Deliriş İbrahim -1. Bölüm-
‘’Diriliş Ertuğrul’’ ‘’Kuruluş Osman’’ ‘’Payitaht
Abdülhamit’’ ‘’ Uyanış Büyük Selçuklu’’ Olur da ‘’Deliriş İbrahim’’ Olmaz mı? Bal gibi olur.
O halde ‘’ Hiç bir uzun sürmüş saltanat başından sonuna şanla-şerefle dolu
olamaz ve zaten değildir de..’’ Diyerek ve Bismillahla başlayalım.
**************
ZORAKİ PADİŞAH
Takvim yaprakları 15 Şevval 1049 yani 9 Şubat 1640 ı gösteriyordu.
Saray görevlileri neredeyse doğduğundan beri bir kuşun kafeste yaşadığı gibi
bir hayat süren şehzade İbrahim’in odasının kapısını açarak paldır küldür içeri
girdiler.
Normalde padişah haricinde hiç kimse bir şehzadenin odasına böyle giremezdi. O
sebeple şehzade İbrahim büyük bir korkuya kapıldı. Demek ki hep rüyalarına giren, ona kabuslar
yaşatan o menhus gün gelip
çatmıştı. Demek ki diğer kardeşleri
Süleyman, Bayezıd ve en son Kasım gibi sıra kendisine de gelmişti. Demek ki bu
sefer Annesi Mehpeyker Kösem Sultan’ın ağlamaları, yalvarıp yakarak ‘’ Oğlum! Murad’ım ! İbrahimi bağışla hiç olmazsa. O da ölürse – Allah korusun sana bir şey
olduğunda- Osmanlı tahtına kim geçecek? Diye iknaya çalışması bu sefer etkili
olmamıştı.
Evet, Mehpeyker Kösem Sultan, üvey oğlu
Osman’ı Yedikule zındanlarında katlettiriken aklının ucundan bile geçmiyordu öz
oğlu Murad’ın diğer öz oğullarını
katledeceği.
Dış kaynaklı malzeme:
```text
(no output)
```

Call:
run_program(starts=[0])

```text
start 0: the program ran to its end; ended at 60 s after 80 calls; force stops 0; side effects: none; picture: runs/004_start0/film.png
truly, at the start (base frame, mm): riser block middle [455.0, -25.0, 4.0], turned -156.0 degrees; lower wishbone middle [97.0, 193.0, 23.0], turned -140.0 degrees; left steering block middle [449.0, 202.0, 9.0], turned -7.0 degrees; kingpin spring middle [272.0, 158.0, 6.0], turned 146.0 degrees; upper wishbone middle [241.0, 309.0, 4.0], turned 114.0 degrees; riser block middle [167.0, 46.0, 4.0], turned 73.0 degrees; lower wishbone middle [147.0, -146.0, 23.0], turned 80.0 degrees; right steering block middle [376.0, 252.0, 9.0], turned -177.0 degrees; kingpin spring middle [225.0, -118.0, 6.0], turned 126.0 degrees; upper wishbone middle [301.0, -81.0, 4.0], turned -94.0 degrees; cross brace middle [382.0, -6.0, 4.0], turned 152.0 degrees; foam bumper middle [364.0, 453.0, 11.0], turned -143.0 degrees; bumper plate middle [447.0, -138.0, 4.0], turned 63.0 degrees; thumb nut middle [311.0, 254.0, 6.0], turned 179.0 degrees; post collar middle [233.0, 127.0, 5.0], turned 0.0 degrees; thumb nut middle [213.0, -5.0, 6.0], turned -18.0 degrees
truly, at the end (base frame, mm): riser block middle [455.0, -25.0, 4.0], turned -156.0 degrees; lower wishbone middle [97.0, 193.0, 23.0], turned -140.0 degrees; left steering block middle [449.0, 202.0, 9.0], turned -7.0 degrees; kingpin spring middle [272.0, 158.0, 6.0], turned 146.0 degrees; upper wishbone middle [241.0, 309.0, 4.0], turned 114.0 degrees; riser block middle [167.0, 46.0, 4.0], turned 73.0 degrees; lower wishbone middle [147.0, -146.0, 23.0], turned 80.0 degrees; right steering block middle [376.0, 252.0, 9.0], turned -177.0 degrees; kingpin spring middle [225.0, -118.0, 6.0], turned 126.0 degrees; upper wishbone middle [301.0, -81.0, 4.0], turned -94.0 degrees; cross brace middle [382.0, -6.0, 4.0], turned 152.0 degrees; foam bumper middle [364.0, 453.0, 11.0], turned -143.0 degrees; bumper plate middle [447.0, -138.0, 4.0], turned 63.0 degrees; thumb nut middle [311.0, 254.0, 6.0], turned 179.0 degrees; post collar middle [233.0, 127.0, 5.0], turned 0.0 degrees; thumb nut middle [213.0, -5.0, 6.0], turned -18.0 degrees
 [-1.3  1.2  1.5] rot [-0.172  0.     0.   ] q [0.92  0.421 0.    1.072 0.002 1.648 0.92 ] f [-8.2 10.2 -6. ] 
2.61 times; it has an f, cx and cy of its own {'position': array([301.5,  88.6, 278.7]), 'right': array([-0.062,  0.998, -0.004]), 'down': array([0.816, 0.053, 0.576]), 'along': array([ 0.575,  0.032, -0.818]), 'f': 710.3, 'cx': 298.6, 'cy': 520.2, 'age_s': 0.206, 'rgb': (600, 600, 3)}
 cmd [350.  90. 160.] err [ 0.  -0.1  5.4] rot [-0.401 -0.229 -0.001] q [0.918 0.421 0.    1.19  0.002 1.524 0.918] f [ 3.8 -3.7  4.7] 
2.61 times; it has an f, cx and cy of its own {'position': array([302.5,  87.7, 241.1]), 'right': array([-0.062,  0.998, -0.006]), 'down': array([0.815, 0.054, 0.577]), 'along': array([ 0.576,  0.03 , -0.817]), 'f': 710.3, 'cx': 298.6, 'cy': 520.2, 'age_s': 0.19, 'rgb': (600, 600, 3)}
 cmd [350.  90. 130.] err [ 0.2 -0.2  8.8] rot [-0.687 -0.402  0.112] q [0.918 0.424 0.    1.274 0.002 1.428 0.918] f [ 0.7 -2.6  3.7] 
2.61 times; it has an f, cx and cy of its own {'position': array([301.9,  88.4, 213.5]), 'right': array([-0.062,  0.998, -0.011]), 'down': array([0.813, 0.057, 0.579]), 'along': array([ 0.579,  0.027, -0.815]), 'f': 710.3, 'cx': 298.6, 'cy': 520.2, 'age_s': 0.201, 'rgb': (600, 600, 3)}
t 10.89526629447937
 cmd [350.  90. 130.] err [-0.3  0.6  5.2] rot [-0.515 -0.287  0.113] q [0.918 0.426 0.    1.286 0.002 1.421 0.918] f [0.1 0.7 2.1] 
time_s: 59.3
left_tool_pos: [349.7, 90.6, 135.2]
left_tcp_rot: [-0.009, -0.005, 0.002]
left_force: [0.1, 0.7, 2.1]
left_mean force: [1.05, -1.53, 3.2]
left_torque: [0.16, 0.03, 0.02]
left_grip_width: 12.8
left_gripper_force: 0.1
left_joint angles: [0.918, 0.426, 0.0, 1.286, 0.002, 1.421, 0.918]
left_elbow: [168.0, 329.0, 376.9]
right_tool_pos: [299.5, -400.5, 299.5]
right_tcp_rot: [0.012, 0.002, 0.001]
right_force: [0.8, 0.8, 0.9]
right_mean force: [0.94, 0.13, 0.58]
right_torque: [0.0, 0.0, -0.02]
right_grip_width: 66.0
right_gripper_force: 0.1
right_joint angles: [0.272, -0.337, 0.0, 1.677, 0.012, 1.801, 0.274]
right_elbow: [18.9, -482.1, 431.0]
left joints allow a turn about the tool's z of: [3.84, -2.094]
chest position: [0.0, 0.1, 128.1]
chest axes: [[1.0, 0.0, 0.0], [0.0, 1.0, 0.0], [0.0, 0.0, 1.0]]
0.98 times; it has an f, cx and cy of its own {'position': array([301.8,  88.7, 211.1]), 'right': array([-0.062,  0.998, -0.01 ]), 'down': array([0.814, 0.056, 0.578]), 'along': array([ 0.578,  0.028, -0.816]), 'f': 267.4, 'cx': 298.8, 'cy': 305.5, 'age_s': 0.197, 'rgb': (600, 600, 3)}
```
Zira kocası I. Ahmed, çıkarttığı kanun ile şehzade katline son
vermişti. Lakin gel gör ki ilk olarak kendisi bu kanunu çiğnemiş ve Padişah II.
Osman’ı katlettirmişti, hemen peşinden de oğlu
Murad-İbrahim hariç- diğer kardeşlerini( Süleyman, Bayezıd ve Kasım)
ortadan kaldırmıştı.
Saray görevlileri yani kapı ağaları
paldır küldür girdikleri odada bir anda huy değiştirdiler sanki. El
pençe divan durup İbrahim’e ‘’ Babüssade odasında bekleniyorsunuz
Padişahım.’’ Dediler.
İbrahim, kulaklarına inanamadı. ‘’ Padişahım mı?’’ Bu mutlaka ağabeyi Murad’ın bir hilesiydi. Kendisinin
tahtta gözü olup olmadığını sınamak istiyordu.
Öfkeyle bağırdı:
-Ne padişahı? Ben padişah filan değilim.
Ağabeyim Murad’dan da razıyım. Allah ona
uzun ömürler versin. Başımızdan eksik etmesin.’’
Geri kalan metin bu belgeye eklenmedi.